Ma come abbiamo detto Paciucci è anche incline alla bellezza, capace di momenti di struggente tenerezza verso la propria donna: “Vorrei cucirmi vivo nel tuo specchio, / guardarti più di sempre farti bella, / sfiorarti sorridente mentre invecchio / scolpito dalle ciglia d’una stella.” o nei confronti della sua città natia, ancoraggio sicuro, nonostante i furori giovanili in cui si dibatteva nella speranza di uscirne fuori, e di respirare dopo reclusioni coatte e “domeniche deluse“; Rieti “città nepente“, a cui bisogna necessariamente ritornare per dare un senso ai propri vagabondaggi, per evitare che i viaggi siano semplici spostamenti fisici.
Oggetti simbolici di questo mondo poetico sono: nuche; crani; croci; nervi, sangue; polpa; lame; feti; braci che ricorrono e si rincorrono con una certa frequenza in una lotta inesausta e mai doma dove il sogno non si piega alla realtà e la realtà per quanto preannunci crolli e macerie riesce sempre a risorgere come un’araba fenice dalle sue stesse rovine. “Frollo frinire del cranio, pensieri / clinicamente s’appendono molli / a frali travi di spume e cimieri / svettano sopra fanfare di crolli“.
Poesia colta, quella di Paciucci, ricca di implicazioni e di rimandi, costruita da sempre con un linguaggio ricercato e affilato come la lama di un bisturi, mosso con chirurgica precisione per incidere i bubboni di pus e sangue infetto che si annidano sotto la superficie cutanea.
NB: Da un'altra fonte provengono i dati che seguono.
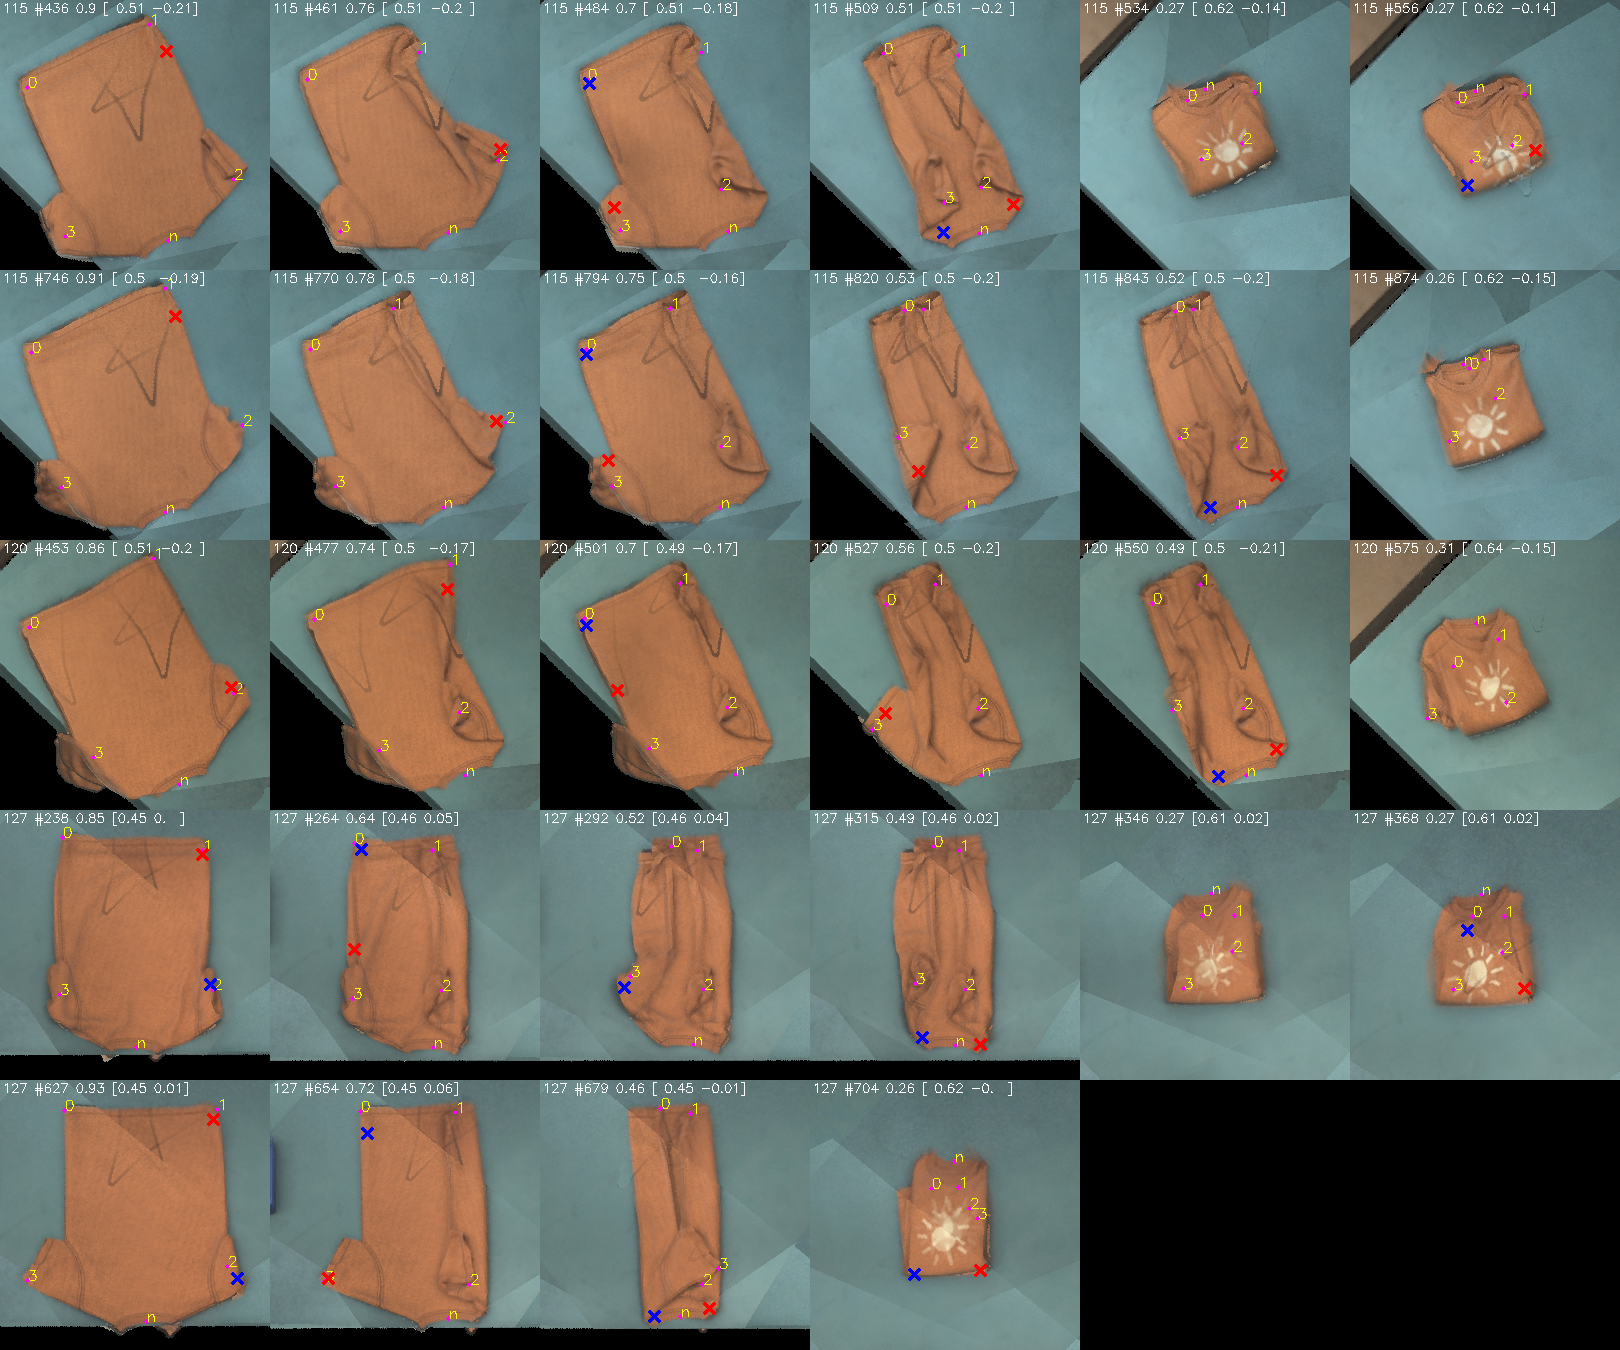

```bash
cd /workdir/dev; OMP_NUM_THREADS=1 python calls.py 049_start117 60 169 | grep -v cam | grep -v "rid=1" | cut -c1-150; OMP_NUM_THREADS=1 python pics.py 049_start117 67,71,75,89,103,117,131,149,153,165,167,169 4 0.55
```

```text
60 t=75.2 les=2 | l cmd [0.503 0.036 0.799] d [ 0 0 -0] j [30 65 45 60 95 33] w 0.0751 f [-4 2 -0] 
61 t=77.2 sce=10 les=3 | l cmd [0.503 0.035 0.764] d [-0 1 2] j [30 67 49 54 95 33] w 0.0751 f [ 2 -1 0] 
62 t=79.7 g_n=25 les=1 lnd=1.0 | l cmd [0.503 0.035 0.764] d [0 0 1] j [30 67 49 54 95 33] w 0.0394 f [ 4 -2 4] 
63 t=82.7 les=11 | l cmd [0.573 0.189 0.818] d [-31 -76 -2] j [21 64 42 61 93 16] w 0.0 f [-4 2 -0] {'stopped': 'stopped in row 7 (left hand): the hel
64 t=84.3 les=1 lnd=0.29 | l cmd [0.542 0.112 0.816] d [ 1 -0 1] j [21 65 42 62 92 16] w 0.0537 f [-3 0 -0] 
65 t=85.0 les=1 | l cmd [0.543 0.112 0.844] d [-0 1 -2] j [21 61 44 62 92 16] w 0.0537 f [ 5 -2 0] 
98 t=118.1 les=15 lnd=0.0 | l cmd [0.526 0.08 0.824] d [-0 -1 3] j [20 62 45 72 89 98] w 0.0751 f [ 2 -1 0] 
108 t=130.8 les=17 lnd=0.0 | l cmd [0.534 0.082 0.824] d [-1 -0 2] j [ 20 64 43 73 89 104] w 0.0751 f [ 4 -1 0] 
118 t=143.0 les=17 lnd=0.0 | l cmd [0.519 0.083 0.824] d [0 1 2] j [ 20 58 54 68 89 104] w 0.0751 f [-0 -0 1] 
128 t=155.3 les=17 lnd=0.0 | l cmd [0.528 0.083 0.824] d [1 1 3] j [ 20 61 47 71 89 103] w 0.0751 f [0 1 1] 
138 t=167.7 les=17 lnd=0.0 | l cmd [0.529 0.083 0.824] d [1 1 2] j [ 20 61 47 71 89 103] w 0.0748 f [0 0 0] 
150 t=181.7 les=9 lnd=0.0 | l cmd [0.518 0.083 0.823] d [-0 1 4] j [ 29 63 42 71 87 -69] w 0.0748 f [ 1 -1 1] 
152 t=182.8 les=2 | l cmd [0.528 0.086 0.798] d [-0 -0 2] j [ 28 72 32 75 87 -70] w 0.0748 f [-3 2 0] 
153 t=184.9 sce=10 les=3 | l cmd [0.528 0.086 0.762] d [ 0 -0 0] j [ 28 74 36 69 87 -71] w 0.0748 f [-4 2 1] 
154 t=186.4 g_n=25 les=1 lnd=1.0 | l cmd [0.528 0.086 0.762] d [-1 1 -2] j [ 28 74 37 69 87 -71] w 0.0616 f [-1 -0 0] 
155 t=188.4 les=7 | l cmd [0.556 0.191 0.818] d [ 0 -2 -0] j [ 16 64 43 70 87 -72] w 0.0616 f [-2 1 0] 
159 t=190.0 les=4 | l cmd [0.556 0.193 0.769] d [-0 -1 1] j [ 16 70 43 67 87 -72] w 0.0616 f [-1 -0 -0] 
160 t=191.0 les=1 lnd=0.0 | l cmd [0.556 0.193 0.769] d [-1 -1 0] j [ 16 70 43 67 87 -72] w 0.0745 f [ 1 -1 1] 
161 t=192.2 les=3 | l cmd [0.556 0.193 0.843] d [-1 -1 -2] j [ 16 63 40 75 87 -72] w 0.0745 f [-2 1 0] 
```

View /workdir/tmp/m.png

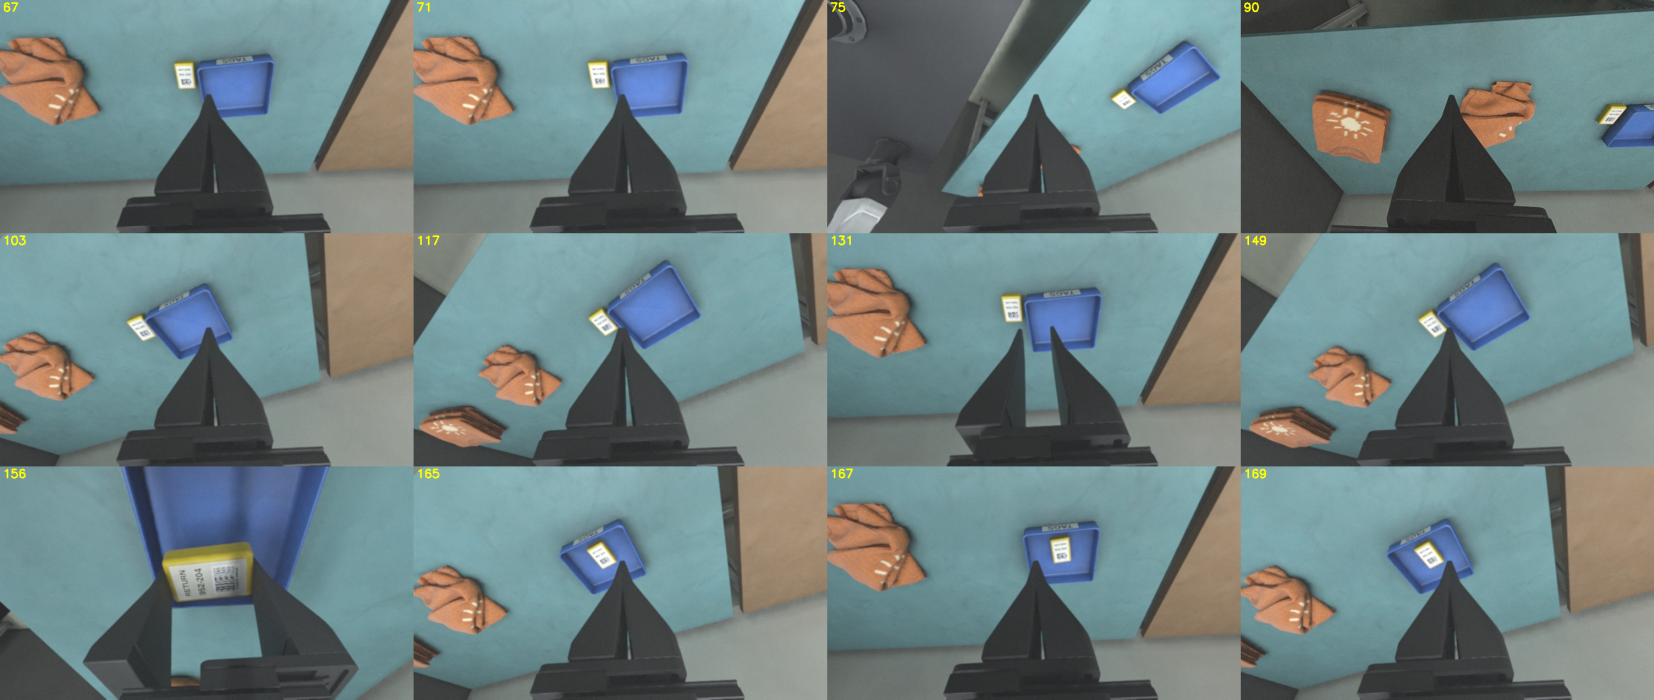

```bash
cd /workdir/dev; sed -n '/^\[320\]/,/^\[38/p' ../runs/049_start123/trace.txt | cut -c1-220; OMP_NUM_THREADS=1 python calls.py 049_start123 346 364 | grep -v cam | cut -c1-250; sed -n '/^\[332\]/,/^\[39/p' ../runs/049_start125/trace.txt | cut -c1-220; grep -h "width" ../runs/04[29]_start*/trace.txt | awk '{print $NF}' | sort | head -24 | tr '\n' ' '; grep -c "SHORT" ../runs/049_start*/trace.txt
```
A questa straordinaria precisione lessicale bisogna aggiungere, nelle quartine, l’esatta misura del verso; sono endecasillabi a rima alternata che sembrano voler disciplinare una materia magmatica più implosa che esplosa, ricorrendo anche a una ricca ed efficacissima strumentazione retorica: metafore, metonimie, sinestesie e soprattutto ossimori, conformemente alle contrapposizioni di cui abbiamo parlato. Valga per tutti l’icastico esempio “Feto canuto” o lo straordinario componimento col quale concludo questa mia breve introduzione: “Peso del vuoto / del pugno dentro / la testa piena: / spigoli dalla nuca alla tempia / netti s’innalzano infetti / chiusi nel vuoto / del pugno pieno.”